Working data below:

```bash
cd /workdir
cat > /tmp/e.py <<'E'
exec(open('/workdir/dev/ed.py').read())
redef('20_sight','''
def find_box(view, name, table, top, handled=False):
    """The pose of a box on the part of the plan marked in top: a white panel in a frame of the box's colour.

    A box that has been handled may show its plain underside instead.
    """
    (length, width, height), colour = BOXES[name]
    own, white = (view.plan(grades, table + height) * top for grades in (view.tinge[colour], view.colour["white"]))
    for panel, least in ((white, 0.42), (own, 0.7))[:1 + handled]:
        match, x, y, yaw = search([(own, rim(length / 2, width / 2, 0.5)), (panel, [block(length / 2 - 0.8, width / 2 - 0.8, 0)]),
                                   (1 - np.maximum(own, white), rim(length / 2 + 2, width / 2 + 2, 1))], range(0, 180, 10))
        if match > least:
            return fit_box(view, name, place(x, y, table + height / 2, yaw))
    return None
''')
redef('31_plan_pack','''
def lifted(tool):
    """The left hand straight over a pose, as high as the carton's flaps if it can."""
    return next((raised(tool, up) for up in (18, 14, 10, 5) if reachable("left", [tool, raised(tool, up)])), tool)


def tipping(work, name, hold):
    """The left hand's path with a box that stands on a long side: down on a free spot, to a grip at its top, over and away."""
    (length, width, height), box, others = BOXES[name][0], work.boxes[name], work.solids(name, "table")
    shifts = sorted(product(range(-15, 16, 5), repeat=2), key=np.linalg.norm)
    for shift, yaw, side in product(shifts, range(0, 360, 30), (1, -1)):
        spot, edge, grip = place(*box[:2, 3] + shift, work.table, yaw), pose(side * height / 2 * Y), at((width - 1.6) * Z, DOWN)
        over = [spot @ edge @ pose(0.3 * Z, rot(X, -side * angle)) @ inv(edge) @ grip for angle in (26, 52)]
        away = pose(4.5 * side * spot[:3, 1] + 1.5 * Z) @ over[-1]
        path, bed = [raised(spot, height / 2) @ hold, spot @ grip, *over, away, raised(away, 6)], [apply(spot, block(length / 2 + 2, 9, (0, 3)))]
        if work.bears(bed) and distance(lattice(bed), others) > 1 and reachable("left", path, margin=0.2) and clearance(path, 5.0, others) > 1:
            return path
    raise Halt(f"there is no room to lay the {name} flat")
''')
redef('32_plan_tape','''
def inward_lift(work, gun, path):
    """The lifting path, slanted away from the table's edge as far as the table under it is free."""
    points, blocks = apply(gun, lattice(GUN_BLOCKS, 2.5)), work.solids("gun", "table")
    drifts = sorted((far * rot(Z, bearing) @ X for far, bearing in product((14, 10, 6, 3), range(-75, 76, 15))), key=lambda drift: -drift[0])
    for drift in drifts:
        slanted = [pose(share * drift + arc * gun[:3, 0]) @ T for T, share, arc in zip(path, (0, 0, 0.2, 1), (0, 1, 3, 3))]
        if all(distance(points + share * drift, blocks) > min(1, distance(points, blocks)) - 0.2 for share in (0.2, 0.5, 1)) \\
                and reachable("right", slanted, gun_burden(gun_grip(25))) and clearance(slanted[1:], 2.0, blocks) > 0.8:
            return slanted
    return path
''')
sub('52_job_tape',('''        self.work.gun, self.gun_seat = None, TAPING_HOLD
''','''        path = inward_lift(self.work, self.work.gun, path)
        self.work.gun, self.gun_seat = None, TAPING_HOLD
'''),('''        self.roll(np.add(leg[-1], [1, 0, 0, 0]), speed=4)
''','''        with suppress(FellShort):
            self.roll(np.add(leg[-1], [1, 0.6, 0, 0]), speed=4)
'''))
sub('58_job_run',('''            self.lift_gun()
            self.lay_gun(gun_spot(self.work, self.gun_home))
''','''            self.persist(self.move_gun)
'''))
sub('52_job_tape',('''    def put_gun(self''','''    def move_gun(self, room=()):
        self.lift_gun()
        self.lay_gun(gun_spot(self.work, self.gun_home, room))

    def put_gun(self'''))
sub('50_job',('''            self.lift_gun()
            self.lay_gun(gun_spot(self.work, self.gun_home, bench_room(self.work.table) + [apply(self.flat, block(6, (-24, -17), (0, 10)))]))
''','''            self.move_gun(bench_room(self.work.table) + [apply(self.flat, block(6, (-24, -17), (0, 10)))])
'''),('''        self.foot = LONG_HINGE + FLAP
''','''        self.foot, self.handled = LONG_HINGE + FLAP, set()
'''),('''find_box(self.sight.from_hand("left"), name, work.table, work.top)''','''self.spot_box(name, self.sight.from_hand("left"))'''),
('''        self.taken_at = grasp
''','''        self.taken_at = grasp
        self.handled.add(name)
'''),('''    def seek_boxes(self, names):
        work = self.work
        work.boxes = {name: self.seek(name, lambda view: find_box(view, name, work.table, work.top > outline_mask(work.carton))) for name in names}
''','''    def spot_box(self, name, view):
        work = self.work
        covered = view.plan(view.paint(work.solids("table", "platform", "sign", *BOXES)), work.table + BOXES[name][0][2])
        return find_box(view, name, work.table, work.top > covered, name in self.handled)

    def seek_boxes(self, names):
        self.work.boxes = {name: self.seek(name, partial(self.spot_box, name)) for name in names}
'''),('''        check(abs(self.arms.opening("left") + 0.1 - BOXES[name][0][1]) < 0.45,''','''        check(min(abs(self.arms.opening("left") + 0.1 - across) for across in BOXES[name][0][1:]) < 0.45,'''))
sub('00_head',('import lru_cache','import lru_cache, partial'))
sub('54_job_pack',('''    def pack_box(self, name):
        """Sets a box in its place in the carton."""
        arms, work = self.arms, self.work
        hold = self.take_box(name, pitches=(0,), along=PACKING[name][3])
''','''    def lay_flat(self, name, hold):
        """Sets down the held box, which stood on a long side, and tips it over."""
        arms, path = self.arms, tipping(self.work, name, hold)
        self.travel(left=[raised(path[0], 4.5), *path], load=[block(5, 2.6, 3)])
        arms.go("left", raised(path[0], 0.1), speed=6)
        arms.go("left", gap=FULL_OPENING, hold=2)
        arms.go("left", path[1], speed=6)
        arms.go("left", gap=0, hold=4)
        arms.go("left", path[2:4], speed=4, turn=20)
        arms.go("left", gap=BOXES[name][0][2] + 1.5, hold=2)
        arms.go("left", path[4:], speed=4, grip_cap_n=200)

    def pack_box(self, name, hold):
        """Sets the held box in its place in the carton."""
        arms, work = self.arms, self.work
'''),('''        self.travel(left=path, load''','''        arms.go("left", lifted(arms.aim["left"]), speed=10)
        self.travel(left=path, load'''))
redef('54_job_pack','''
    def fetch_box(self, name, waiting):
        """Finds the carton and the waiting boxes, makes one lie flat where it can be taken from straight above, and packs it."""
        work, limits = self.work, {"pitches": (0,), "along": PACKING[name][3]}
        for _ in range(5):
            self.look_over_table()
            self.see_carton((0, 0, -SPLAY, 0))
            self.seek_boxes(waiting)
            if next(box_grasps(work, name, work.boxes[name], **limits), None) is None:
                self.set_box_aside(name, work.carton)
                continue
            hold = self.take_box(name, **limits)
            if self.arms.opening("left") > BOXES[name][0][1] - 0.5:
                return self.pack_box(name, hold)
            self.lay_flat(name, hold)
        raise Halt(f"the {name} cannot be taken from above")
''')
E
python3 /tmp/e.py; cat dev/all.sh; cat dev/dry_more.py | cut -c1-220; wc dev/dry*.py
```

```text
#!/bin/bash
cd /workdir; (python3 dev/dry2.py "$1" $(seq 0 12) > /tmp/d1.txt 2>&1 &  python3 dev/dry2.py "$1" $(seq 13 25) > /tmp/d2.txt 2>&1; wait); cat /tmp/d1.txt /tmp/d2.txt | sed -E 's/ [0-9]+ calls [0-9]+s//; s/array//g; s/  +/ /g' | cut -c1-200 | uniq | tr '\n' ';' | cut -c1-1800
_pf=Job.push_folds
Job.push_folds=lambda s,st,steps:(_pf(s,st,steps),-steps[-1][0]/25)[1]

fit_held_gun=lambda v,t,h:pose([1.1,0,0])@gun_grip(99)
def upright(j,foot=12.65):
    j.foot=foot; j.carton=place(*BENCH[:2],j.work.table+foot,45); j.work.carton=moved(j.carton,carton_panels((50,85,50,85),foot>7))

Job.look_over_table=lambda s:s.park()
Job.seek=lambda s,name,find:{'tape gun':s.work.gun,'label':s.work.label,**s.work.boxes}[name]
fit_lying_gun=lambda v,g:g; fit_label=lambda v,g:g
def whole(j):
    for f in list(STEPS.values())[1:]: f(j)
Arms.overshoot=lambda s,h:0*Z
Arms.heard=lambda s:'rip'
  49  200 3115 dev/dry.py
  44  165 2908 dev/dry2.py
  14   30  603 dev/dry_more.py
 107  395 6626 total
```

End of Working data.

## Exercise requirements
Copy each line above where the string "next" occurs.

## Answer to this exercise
    return next((raised(tool, up) for up in (18, 14, 10, 5) if reachable("left", [tool, raised(tool, up)])), tool)
            if next(box_grasps(work, name, work.boxes[name], **limits), None) is None:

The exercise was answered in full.